Mais il faut être ce que nous sommes. Une voix impérieuse presse l’humanité sur sa route semée de ronces et la fait marcher jusqu’à l’épuisement, jusqu’à la mort. En avant donc, et périssent les courses de taureaux comme les tournois, les arènes, les batailles et tous les jeux qui ruisselaient de sang !


XIX


Matador, bourreau, tueur de bêtes, assassin d’amour, assemblage de muscles, d’os et de sang qu’on revêt de broderies d’argent et d’or ! Je ne te parlerai pas de sensibilité, de cruauté, de l’univers, des rapports des êtres entre eux, des droits de 187 l’homme et de ceux de l’animal, du principe de ton existence et de la sienne. Tu ne sais rien de tout cela ; ton métier est de détruire pour vivre !

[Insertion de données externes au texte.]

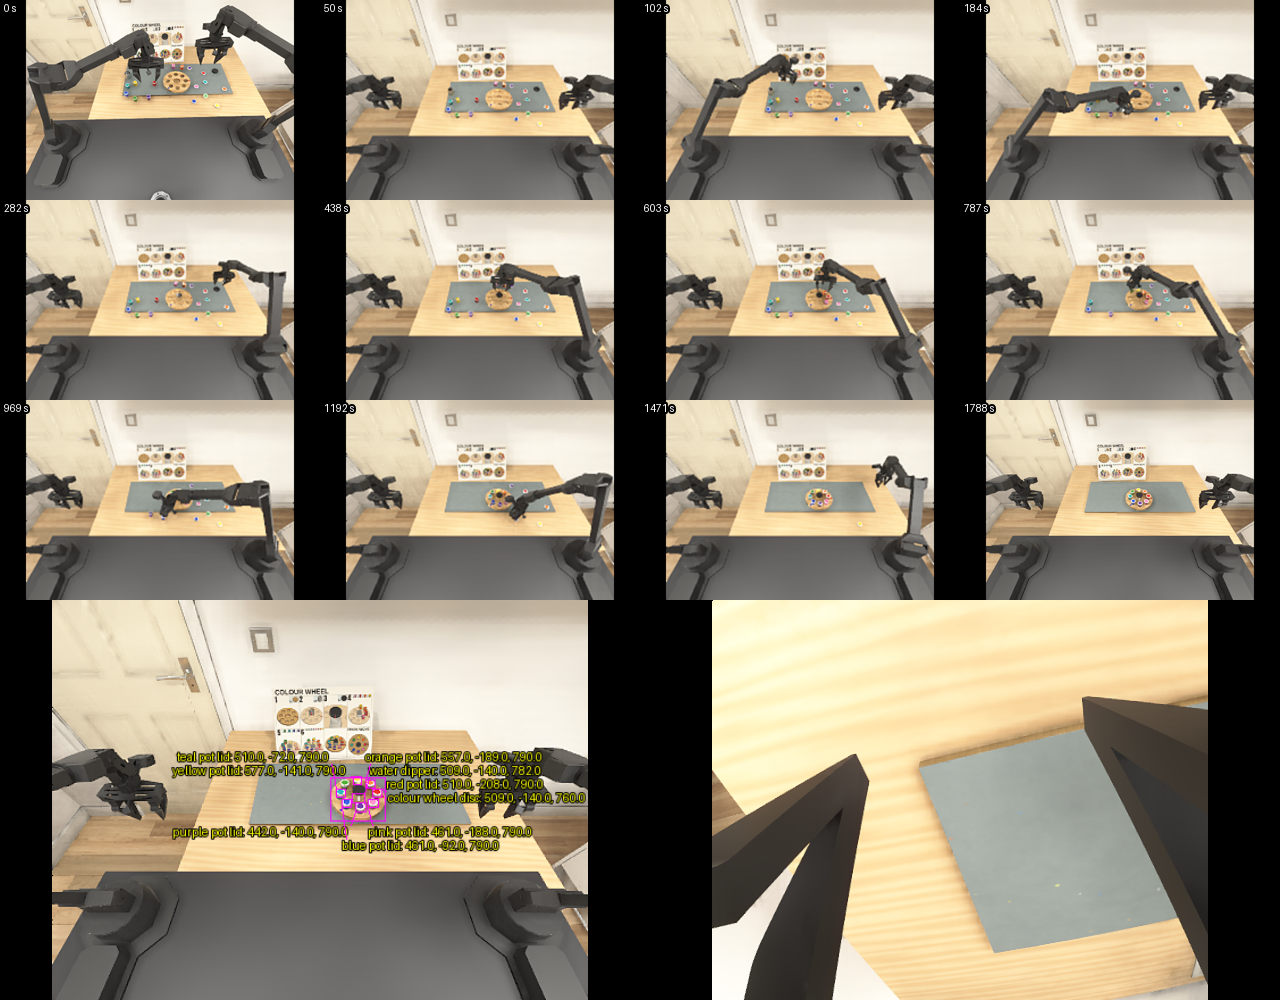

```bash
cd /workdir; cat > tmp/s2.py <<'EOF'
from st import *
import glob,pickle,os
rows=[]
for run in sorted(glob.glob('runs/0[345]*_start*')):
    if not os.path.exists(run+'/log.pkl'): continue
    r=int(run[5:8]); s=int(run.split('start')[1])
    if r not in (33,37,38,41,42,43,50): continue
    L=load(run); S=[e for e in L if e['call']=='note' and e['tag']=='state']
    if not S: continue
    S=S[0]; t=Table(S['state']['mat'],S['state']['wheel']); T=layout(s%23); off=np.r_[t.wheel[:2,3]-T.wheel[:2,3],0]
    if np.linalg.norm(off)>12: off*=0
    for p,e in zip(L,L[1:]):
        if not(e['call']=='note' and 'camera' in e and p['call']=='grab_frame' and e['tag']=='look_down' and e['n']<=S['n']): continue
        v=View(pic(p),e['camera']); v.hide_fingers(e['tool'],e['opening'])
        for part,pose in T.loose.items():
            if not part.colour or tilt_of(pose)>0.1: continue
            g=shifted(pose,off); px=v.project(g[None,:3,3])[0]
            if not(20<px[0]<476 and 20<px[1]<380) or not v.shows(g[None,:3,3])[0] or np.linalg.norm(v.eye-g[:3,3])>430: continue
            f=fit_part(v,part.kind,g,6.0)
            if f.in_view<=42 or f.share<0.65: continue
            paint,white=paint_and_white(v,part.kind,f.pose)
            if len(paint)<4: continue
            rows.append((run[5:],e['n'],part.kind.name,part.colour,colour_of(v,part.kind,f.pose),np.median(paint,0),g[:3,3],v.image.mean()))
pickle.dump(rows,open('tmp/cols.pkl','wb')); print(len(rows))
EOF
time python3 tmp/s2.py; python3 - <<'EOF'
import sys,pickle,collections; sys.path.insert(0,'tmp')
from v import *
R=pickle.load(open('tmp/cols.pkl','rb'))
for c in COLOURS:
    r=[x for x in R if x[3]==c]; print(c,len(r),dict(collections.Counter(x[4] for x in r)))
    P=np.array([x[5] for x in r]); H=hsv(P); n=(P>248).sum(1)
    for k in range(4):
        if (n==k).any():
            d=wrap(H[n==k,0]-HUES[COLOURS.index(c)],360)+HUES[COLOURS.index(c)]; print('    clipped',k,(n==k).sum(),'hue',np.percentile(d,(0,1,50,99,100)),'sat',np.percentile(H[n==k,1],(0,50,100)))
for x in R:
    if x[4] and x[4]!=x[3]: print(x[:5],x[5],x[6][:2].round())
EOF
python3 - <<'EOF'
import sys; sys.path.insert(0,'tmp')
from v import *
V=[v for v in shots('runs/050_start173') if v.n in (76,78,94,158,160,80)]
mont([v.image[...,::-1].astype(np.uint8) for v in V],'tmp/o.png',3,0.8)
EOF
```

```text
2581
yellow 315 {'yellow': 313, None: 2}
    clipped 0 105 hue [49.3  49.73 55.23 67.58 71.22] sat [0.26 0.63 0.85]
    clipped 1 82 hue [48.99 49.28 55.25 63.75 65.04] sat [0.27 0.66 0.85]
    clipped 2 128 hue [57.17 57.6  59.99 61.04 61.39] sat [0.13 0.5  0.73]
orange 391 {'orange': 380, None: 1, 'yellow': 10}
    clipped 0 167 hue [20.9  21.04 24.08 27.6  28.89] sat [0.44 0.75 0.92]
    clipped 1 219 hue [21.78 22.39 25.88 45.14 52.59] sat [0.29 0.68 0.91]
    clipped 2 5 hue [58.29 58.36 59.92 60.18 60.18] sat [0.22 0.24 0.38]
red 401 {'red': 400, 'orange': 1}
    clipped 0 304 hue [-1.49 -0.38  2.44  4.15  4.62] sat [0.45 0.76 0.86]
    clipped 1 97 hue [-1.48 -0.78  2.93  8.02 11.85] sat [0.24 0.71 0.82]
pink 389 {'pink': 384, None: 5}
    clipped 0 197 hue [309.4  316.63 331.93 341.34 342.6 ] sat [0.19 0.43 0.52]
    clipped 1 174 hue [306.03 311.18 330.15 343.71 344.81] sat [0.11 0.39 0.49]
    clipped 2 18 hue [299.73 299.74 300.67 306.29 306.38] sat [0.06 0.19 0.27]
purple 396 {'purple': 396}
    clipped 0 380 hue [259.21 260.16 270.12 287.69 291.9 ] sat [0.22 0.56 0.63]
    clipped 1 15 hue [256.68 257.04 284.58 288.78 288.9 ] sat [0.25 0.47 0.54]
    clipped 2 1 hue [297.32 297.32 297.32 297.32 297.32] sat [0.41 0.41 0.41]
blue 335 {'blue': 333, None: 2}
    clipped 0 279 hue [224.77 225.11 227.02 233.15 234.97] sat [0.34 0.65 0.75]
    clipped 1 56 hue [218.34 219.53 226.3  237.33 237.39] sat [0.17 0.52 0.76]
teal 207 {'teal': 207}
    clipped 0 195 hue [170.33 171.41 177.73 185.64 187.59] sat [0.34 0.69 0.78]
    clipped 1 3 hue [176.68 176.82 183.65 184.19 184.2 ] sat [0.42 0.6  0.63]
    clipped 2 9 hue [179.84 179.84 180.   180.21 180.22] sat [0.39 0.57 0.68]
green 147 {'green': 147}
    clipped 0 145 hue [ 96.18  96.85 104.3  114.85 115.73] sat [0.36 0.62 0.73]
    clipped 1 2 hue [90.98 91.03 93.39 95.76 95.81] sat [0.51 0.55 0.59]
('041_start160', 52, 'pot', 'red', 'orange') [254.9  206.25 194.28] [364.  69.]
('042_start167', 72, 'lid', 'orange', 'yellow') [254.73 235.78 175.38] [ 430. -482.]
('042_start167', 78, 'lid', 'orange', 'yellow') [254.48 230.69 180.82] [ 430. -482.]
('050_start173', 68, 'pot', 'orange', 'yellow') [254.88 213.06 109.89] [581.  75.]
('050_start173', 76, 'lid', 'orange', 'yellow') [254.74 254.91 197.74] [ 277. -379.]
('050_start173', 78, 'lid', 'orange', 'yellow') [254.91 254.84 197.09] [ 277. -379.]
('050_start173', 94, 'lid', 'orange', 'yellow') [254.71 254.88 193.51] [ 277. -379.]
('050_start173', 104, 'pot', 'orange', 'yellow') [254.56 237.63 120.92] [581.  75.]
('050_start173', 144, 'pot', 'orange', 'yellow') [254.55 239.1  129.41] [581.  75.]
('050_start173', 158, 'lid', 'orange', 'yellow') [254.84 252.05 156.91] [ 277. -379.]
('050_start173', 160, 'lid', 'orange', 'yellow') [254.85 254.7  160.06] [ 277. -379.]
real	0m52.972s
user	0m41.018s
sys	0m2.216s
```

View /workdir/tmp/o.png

Mais il est un terrible proverbe qu’on répète dans toutes les Espagnes : le meilleur torero, c’est le taureau. Voilà qui est vrai, voilà qui doit aller jusqu’au fond de ton âme vulgaire. Les plus habiles sont tombés dans l’arène ; comme eux tu finiras, d’un coup de corne.

Et ce public qui te siffle, t’applaudit, te paye et te considère comme son jouet, ce public est conjuré contre ta vie parce que ta mort lui fournirait une émotion plus puissante que toutes les autres.